Bayliner 195: Go Boating Test

Bayliner 195: An Entry-level runabout never looked so good.

13th March 2006.
By Go Boating

On the water, the 195 is built to please with ample storage and noteworthy performance.

On the water, the 195 is built to please with ample storage and noteworthy performance.

The big news from Bayliner this year is a brand-new entry-level craft for those looking for a safe and convenient entry into boating. Everything about the Bayliner 195 seems to focus on drawing in a first-timer.

With a price that starts at about $19,200, it’s definitely an affordable contender, especially for a stern drive — and the price includes the trailer. Its small size of 19 feet in length and a somewhat narrow 7 feet, 11 inches in beam means less boat to handle, which will be a relief for those doing their first dance with docking. Its small size also means this boat will fit in an average garage, which is helped by a trailer with a foldaway tongue. It’s light weight of 2,650 pounds means most light SUVs or light trucks will have no problem with towing.

Add to that Bayliner’s reputation as one of the nation’s largest builders and sellers of runabouts and you’ve got a pretty tempting turnkey solution for the first-timer who wants to hit the water with minimal complication.

On the water, the 195 is built to please with ample storage and noteworthy performance. Add in the option to up the horsepower to as much as 260 and you end up with an entry-level runabout with move-up appeal.

Inside

The 195 takes advantage of a clever use of space for maximum comfort and storage potential. In fact, it has a lot of interior features we are more accustomed to seeing on larger boats.

The principal way 195 makes space is by the use of a cockpit forward design, which moves the helm and windshield forward to lengthen the cockpit. While this does cramp the bow seating area slightly, there’s still enough room for two adults to stretch their legs all the way out on the port and starboard chaise lounges.

The bow also features dedicated anchor storage with an anchor hold-down and room for anchor chain and dock lines — something you wouldn’t typically expect on a boat this size. There’s also dry storage under all the bow seats for PFDs and other gear.

The carpeted deck starts in the bow and continues through the walk-through windshield into the cockpit area. The helm to port houses a good-size lockable glove compartment with an AM/FM CD stereo — there’s more storage to the side beneath the gunwale. To starboard is the driver’s helm, which rests all the typical gauges in a stylish brushed metal housing. Both the port and starboard dash pods are integrated into the deck, which ensures solid, rattle-free function for years to come.

Between the dash pods is the centerpiece of storage, an oversized ski locker. It provides plenty of room for wakeboards, water skis, tubs, more PFDs and even wetsuits. The seats to port and starboard are space saving-back-to-back single bench seats, which makes dedicated space for the driver and three passengers.
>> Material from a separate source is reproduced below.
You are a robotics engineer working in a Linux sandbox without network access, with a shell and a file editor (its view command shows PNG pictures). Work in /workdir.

There’s room for two more passengers in forward-facing transom jump seats built on each side of the engine compartment.

For added comfort, the jump seats raise to create a full beam sunpad across the transom, and the port center seat folds out to create another lounger. Aft of the sunpad is an integrated swim platform with a telescoping three-rung ladder that folds into the deck under its own cover for clean stowage. The swim platform itself is more like something between a full-size platform and smaller swim step that is popular on smaller boats — so we give Bayliner full marks for stretching this one out as much as possible. One necessary note, however, is that this is not a traditional swim platform that stretches all the way over the outdrive. You and your passengers will want to be sure to keep knees and elbows from bumping the drive while boarding and swimming around the stern.

Performance

Our test took place on calm and windless Ft. Loudon Lake, Tennessee, which is near Bayliner’s new corporate headquarters in Knoxville. Our test engine was a carbureted 220 hp 5.0L MerCruiser Alpha I. We were loaded with two adults and a full tank of fuel (35 gallons).

We quickly posted a top speed of 53.3 mph at 4,600 rpm, which is within this engine’s 4,400 to 4,800 rpm wide-open-throttle operating range. With Ft. Loudon Lake’s elevation of 813 feet above sea level at normal pool, you could probably expect an ever-so-slightly better top end down by the ocean.

Acceleration wise, we posted a respectable 0 to 30 mph time of 9 seconds and an impressive time to plane of 4 seconds, hinting that this would be an admirable tow boat for watersports. We did experience momentary loss of visibility coming onto plane due to bow rise, but not enough to be annoying.

The craft performed well in the corners, and it only took a few extra bumps of the throttle in the really tight turns to power all the way through. The standard power-assisted rack-and-pinion steering was responsive and we didn’t notice any slop in the wheel. Its punchy attitude and nimble handling left us with the impression that this would be a great little boat for family watersports.

We couldn’t find any chop to see how the 195 braved the rough water, but its deep-V hull and a decent load on top should keep things comfortable at a cruising speed of about 35 mph.

Overall

We basically judged this craft on how appealing it would be to a first-time buyer. Before it even hits the water, it has a lot going for it in terms of price, size, weight and reputation. On the water, we found its intelligent use of space for passengers and gear to be more than enough for a typical weekend warrior boater.

Performance wise, the 195 has plenty of top end and some noticeable appeal for family watersports, regardless of whether it’s wakeboards, water skis or tubers.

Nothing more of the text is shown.